A flecha brilhou com um brilho bem fraco e explodiu na mão de Kian, que no mesmo instante olhou para Yara com um olhar mortal. Seu corpo começou a se congelar pouco a pouco, primeiro os braços, depois as pernas, e por fim… a cabeça. Em seus últimos momentos antes se congelar por completo, ele falou suas últimas palavras:
— Tudo em nome do caos.
Uma hora antes…
Kanan olhou ao seu redor e viu a cidade que por muito tempo lutou para protegê-la ao lado de seu mentor, Arthur Fritz, agora sendo destruída diante de seus olhos. Não havia nada que pudesse fazer para impedir isso, a destruição era inevitável.
Me desculpe, eu falhei de novo.
Ao fundo, uma voz gritava pelo seu nome: Kanan! Kanan! Abafada demais para que pudesse distinguir de quem era, até que alguém o tocou, o puxando de volta para si.
— Capitão! — gritou Orlen com um tom de seriedade na voz. — Temos que fazer algo! Qual é a nossa ordem?!
— Escutem! Corram para a base dos Cavaleiros da Avalanche, lá ficaram seguros! Por favor, mantenham a calma! — exclamou Kanan aos moradores assustados, voltando para si.

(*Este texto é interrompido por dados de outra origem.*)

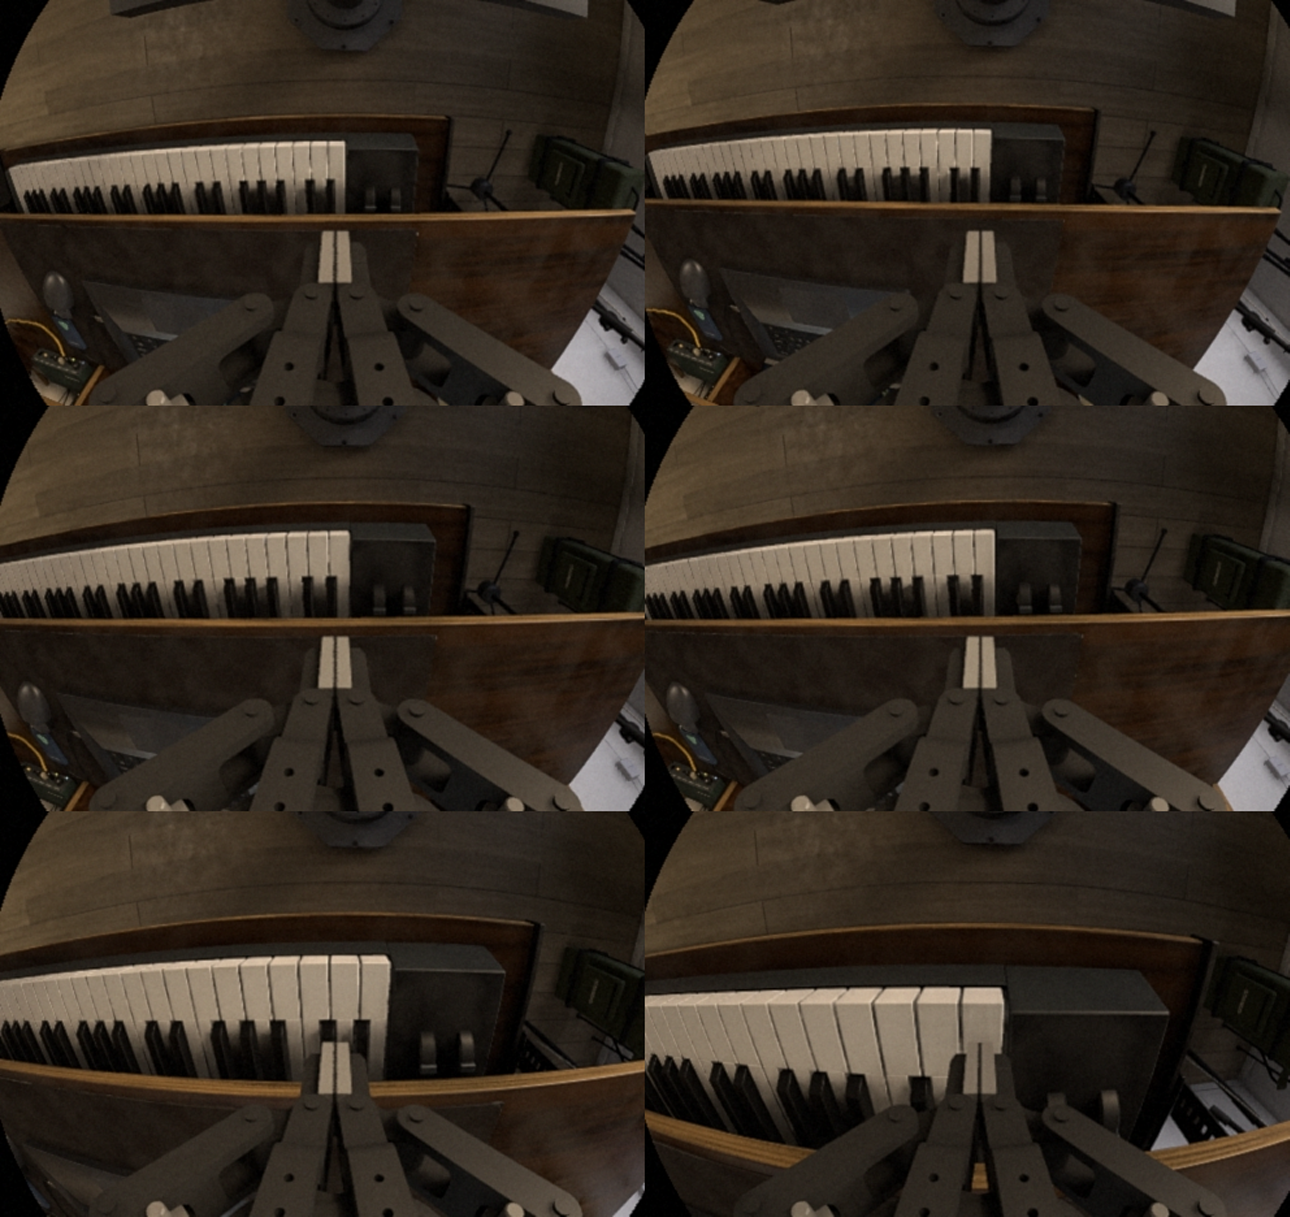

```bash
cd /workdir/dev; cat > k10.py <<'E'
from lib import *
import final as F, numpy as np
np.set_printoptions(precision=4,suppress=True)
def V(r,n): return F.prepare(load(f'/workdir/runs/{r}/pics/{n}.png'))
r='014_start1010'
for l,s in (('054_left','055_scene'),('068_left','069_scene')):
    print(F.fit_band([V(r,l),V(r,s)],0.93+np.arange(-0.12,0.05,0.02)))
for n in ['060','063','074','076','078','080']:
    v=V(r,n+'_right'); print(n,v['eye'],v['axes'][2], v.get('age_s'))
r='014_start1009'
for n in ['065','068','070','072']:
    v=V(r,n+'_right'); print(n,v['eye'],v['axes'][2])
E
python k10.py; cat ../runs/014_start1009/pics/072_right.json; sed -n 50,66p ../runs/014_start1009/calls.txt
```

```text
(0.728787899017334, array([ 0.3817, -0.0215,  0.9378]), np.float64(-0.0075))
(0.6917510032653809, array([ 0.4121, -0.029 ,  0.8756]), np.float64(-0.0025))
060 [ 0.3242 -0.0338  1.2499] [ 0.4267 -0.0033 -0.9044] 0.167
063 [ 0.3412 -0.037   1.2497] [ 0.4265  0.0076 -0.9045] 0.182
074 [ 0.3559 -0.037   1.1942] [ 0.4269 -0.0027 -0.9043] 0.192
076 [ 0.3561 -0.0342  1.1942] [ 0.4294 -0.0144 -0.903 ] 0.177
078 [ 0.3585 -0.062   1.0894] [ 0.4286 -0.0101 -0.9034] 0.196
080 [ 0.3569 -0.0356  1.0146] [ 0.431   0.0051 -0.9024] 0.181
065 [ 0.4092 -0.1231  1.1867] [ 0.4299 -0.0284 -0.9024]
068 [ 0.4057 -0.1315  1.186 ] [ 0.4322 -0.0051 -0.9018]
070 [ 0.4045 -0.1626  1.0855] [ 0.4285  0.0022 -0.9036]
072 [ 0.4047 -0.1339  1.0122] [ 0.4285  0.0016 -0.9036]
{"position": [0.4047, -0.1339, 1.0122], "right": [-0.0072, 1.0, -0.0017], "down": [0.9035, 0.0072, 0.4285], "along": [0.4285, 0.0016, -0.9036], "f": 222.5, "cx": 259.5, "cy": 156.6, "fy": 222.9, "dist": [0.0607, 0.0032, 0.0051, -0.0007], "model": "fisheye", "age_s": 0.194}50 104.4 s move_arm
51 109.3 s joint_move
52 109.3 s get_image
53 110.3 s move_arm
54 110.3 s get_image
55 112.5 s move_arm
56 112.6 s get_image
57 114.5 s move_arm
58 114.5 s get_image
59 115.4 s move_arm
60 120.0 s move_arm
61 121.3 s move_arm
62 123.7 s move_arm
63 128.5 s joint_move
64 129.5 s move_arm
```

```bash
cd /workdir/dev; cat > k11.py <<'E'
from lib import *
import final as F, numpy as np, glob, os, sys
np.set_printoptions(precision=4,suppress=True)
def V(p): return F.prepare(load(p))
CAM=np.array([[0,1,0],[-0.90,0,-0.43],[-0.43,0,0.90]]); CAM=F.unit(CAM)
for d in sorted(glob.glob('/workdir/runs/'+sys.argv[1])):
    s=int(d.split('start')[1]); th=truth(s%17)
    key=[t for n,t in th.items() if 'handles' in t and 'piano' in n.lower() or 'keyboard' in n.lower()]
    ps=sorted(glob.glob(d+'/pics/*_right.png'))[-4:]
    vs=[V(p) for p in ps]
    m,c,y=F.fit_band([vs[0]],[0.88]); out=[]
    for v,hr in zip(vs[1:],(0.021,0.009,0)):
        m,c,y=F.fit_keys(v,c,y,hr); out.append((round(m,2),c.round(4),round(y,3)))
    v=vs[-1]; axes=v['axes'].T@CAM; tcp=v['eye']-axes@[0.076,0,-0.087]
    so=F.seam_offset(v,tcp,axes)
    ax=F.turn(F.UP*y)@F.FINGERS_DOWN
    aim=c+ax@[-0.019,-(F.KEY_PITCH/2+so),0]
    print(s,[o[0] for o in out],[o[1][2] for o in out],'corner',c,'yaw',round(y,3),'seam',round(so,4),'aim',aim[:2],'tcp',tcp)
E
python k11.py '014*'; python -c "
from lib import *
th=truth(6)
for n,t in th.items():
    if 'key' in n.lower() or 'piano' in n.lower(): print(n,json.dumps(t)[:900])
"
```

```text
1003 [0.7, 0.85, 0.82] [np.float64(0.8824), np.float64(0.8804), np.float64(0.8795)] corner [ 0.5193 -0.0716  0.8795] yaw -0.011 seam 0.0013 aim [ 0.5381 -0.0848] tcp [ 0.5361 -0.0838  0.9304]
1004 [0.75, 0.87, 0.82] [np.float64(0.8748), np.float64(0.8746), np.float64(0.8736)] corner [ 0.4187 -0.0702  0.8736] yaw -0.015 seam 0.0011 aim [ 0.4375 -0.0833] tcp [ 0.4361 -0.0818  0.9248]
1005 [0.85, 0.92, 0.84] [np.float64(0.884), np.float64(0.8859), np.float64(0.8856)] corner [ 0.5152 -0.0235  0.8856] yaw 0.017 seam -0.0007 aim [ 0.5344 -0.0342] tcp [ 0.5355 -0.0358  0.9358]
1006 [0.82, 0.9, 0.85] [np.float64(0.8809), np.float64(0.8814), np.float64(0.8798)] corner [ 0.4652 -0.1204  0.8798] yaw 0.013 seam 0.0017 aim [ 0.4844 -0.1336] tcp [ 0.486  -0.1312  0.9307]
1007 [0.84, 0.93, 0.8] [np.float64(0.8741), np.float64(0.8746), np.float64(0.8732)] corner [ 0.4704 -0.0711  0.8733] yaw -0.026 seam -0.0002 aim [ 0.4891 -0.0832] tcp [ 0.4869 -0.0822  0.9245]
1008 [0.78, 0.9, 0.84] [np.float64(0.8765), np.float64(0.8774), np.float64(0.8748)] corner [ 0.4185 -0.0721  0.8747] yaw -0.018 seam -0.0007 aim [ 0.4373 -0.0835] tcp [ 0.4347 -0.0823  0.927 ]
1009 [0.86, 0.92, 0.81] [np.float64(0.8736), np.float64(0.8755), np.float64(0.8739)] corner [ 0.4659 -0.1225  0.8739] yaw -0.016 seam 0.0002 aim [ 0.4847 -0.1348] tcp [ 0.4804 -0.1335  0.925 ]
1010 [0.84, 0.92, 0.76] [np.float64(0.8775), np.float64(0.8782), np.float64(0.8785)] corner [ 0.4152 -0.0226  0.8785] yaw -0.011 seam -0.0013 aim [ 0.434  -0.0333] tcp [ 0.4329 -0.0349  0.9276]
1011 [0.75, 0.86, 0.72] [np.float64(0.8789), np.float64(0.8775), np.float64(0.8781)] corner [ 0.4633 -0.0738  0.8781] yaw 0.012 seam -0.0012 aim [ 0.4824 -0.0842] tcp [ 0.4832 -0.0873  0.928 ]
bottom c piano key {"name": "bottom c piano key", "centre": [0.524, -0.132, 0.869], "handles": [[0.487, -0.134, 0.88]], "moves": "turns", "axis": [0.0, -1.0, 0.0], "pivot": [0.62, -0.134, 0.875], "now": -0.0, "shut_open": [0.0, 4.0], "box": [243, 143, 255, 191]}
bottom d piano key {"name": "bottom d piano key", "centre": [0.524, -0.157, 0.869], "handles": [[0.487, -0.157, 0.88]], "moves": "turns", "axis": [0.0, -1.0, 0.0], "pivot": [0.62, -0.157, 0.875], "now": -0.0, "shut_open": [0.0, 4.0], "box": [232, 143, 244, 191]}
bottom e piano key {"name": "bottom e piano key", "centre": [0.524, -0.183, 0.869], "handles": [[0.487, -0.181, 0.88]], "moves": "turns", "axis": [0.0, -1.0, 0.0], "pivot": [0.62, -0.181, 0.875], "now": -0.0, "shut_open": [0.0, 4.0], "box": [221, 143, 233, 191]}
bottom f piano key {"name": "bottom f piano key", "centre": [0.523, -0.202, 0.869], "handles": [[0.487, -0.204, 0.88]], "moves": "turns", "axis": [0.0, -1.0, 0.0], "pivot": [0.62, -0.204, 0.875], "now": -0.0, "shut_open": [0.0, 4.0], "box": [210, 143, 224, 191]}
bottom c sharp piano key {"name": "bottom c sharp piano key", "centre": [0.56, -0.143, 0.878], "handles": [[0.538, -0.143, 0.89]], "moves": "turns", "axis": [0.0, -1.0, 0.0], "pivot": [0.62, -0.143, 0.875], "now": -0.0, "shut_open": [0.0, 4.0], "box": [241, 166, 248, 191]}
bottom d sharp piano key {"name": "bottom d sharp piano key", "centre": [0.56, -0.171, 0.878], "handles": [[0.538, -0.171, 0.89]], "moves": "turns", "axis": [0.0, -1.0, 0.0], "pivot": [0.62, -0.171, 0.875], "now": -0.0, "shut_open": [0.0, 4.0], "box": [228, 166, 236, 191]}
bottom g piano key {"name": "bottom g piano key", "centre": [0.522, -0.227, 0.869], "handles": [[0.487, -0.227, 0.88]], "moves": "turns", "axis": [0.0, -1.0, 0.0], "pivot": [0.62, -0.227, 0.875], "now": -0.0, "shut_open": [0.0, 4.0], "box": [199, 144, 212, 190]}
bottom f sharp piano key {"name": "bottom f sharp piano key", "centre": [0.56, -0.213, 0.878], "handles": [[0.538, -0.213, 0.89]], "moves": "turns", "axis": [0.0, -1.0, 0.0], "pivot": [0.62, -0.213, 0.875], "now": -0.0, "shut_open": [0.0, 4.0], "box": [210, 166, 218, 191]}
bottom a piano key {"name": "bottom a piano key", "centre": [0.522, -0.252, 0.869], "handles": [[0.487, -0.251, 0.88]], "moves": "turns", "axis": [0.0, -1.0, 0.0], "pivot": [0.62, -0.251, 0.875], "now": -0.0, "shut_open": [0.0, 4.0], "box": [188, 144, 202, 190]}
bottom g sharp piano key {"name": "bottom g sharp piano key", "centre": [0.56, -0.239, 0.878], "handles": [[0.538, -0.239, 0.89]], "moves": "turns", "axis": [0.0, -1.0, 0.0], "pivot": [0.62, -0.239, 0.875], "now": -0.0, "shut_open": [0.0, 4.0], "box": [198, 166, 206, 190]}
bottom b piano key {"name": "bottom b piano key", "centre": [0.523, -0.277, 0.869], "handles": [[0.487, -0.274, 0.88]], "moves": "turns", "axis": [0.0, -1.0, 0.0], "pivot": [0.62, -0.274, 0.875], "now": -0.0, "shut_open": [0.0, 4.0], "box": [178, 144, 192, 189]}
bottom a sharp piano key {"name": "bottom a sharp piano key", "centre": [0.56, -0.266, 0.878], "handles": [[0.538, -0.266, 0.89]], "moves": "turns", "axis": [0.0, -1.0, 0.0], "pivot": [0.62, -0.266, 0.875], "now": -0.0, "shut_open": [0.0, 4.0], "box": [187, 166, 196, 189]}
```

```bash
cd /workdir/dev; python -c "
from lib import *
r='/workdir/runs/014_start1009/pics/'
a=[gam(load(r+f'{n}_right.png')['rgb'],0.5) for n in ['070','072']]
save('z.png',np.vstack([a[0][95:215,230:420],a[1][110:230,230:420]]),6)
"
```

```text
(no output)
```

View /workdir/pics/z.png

— Lynn e eu cuidaremos dos moradores — Orlen tomou a frente, sem esperar Kanan dar a ordem.
Lynn assentiu, em seguida, guiando-os para um lugar seguro.
Ao lado de Kanan e Christa, dois demônios de tamanho médio foram derrubados em questão de apenas um segundo, de cima de um deles saiu Jay e do outro Jin.
— Argh… o que são essas criaturas repugnantes? — resmungou Jay.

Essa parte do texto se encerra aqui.